Adaptive Multi-Expert Reasoning via Difficulty-Aware Routing and Uncertainty-Guided Aggregation
For researchers working on math reasoning in LLMs, this work demonstrates that difficulty-based routing and uncertainty-driven aggregation can improve performance without synthetic data, though the gain is incremental over existing methods.
The paper introduces Adaptive Multi-Expert Reasoning (AMR), a framework that uses difficulty-aware routing and uncertainty-guided aggregation to improve math reasoning in LLMs. On GSM8K, AMR achieves 75.28% accuracy with only original training data, outperforming most 7B models trained on synthetic data.
Large language models (LLMs) demonstrate strong performance in math reasoning benchmarks, but their performance varies inconsistently across problems with varying levels of difficulty. This paper describes Adaptive Multi-Expert Reasoning (AMR), a framework that focuses on problem complexity by reasoning with dynamically adapted strategies. An agile routing system that focuses on problem text predicts problems' difficulty and uncertainty and guides a reconfigurable sampling mechanism to manage the breadth of generation. Three specialized experts create candidate responses, which are modified during multiple correction and finalization phases.
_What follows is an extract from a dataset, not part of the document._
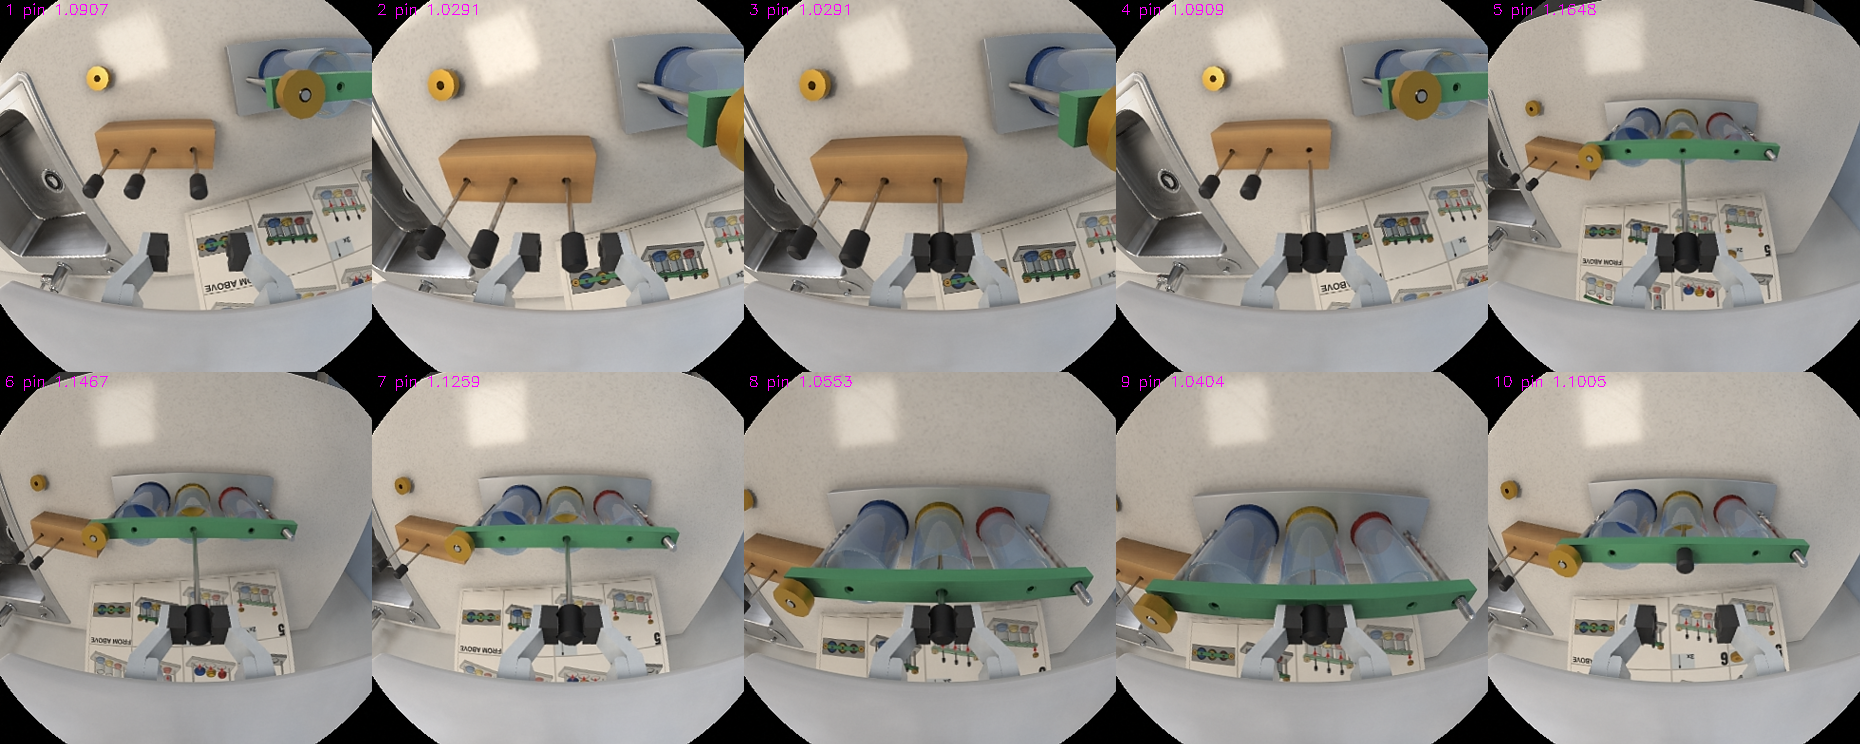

A neural verifier assesses the correctness of responses, while a clustering-based aggregation technique identifies the final candidate answer based on a combination of consensus and answer quality. When evaluated on the GSM8K dataset, AMR achieved 75.28% accuracy while only using the original training data. This result outperformed the majority of comparable 7B models that were trained on synthetic data. This showcases that models using difficulty-based routing and uncertainty-driven aggregation are efficient and effective in improving math reasoning models' robustness.